Outre l’avantage inestimable d’enseigner ainsi la religion aux enfants, ce fonds d’histoires agréables, qu’on jette de bonne heure dans leur mémoire, éveille leur curiosité pour les choses sérieuses, les rend sensibles aux plaisirs de l’esprit, fait qu’ils s’intéressent à ce qu’ils entendent dire des autres histoires qui ont quelque liaison avec celles qu’ils savent déjà. Mais, encore une fois, il faut bien se garder de leur faire jamais une loi d’écouter ni de retenir ces histoires, encore moins d’en faire des leçons réglées ; il faut que le plaisir fasse tout. Ne les pressez pas, vous en viendrez à bout, même pour les esprits communs ; il n’y a qu’à ne les point trop charger, et laisser venir leur curiosité peu à peu. Mais, direz-vous, comment leur raconter ces histoires d’une manière vive, courte, naturelle et agréable ? où sont les gouvernantes qui savent le faire ? À cela je réponds que je ne le propose qu’afin qu’on tâche de choisir des personnes de bon esprit pour gouverner les enfants, et qu’on leur inspire autant qu’on pourra cette méthode d’enseigner : chaque gouvernante en prendra selon la mesure de son talent. Mais enfin, si peu qu’elles aient d’ouverture d’esprit, la chose ira moins mal quand on les formera à cette manière, qui est naturelle et simple.

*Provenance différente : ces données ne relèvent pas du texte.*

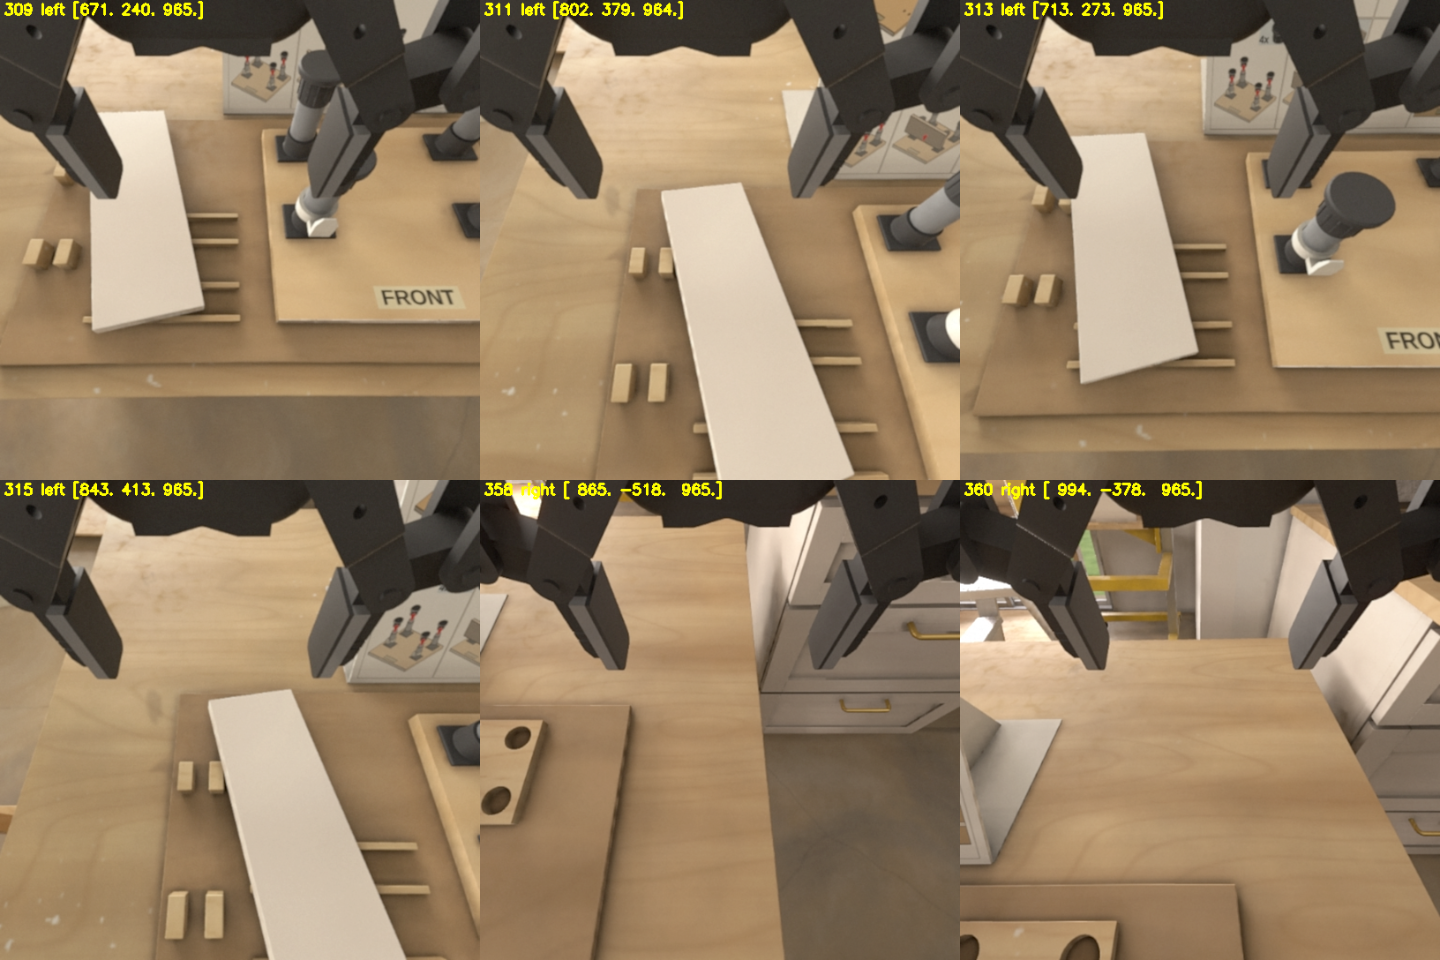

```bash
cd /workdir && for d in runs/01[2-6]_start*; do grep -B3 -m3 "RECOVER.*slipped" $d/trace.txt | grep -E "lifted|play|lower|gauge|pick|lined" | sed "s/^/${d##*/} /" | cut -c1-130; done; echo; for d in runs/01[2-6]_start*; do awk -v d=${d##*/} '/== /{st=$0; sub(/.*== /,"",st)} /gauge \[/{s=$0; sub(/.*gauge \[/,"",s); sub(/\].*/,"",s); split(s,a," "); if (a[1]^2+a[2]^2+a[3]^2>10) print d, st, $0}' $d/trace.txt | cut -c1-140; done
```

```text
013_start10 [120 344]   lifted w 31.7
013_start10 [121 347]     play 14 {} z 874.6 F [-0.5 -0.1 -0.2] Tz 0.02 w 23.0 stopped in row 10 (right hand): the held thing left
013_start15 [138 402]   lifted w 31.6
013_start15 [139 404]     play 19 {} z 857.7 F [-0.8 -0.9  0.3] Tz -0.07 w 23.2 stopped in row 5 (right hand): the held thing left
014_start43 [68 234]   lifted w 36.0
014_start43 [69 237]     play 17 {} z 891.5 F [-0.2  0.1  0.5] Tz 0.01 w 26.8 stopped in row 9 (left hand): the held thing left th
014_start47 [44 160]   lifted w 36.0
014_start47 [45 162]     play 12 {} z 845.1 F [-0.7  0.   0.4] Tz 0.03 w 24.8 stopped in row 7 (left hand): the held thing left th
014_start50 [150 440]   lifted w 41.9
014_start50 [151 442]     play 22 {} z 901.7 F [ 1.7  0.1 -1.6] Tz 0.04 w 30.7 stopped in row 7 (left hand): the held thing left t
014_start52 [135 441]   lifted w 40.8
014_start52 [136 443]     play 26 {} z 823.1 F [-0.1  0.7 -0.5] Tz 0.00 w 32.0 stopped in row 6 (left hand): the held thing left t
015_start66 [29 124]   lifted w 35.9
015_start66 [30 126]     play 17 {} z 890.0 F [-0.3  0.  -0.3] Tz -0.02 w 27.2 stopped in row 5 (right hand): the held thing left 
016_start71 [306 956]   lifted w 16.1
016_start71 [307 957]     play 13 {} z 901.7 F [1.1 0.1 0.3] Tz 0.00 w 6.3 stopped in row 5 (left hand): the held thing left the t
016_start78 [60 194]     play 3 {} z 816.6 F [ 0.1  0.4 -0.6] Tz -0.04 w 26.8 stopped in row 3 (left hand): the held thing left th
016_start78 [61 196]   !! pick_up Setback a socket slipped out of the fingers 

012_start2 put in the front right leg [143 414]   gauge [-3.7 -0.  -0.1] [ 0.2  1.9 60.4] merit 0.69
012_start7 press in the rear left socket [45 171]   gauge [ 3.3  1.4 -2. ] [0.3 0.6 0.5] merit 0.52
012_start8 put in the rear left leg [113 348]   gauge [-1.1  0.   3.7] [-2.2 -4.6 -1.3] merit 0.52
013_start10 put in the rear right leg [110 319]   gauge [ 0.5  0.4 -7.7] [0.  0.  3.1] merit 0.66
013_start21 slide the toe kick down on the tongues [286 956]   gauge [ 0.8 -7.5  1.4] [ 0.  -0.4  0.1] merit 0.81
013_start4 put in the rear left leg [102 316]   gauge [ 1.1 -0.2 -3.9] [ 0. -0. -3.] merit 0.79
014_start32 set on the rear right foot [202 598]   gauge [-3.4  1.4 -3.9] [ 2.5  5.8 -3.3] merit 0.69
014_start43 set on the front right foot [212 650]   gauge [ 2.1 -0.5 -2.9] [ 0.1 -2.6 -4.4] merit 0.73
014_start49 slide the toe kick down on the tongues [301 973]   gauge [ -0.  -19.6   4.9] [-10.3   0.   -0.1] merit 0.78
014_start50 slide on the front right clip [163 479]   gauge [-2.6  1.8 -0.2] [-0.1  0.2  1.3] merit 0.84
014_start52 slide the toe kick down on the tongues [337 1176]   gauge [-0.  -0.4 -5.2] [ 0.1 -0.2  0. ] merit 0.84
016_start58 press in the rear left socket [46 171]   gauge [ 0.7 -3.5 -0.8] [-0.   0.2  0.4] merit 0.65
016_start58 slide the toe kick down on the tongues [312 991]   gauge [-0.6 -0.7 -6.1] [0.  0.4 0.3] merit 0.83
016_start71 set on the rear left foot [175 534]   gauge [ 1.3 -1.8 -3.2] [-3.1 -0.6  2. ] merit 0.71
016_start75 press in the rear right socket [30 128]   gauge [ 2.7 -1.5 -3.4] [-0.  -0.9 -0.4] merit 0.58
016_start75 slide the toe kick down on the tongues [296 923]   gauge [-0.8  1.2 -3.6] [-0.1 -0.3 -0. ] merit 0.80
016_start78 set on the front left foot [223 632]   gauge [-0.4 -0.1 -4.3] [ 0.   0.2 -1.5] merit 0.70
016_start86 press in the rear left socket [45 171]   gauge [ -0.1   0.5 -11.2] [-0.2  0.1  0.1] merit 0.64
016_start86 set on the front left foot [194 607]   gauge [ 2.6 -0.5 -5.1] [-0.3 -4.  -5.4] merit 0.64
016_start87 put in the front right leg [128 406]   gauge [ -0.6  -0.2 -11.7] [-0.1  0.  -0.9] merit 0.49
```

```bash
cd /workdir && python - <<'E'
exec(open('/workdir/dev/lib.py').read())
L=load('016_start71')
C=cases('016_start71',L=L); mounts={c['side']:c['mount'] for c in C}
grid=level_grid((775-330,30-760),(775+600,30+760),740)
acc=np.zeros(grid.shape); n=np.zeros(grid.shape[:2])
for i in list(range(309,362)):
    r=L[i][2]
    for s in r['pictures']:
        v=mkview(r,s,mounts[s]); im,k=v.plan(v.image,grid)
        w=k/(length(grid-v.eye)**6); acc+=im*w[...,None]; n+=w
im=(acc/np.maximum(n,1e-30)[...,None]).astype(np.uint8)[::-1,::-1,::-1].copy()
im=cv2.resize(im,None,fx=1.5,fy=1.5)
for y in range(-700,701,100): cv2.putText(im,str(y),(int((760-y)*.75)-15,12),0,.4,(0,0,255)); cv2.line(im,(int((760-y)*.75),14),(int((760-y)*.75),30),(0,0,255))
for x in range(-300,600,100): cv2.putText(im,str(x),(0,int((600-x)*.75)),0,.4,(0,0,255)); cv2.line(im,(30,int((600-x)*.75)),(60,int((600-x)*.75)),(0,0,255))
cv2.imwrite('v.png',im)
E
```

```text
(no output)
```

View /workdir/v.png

Elles peuvent ajouter à leurs discours la vue des estampes ou des tableaux qui représentent agréablement les histoires saintes. Les estampes peuvent suffire, et il faut s’en servir pour l’usage ordinaire : mais quand on aura la commodité de montrer aux enfants de bons tableaux, il ne faut pas le négliger ; car la force des couleurs, avec la grandeur des figures au naturel, frapperont bien davantage leur imagination.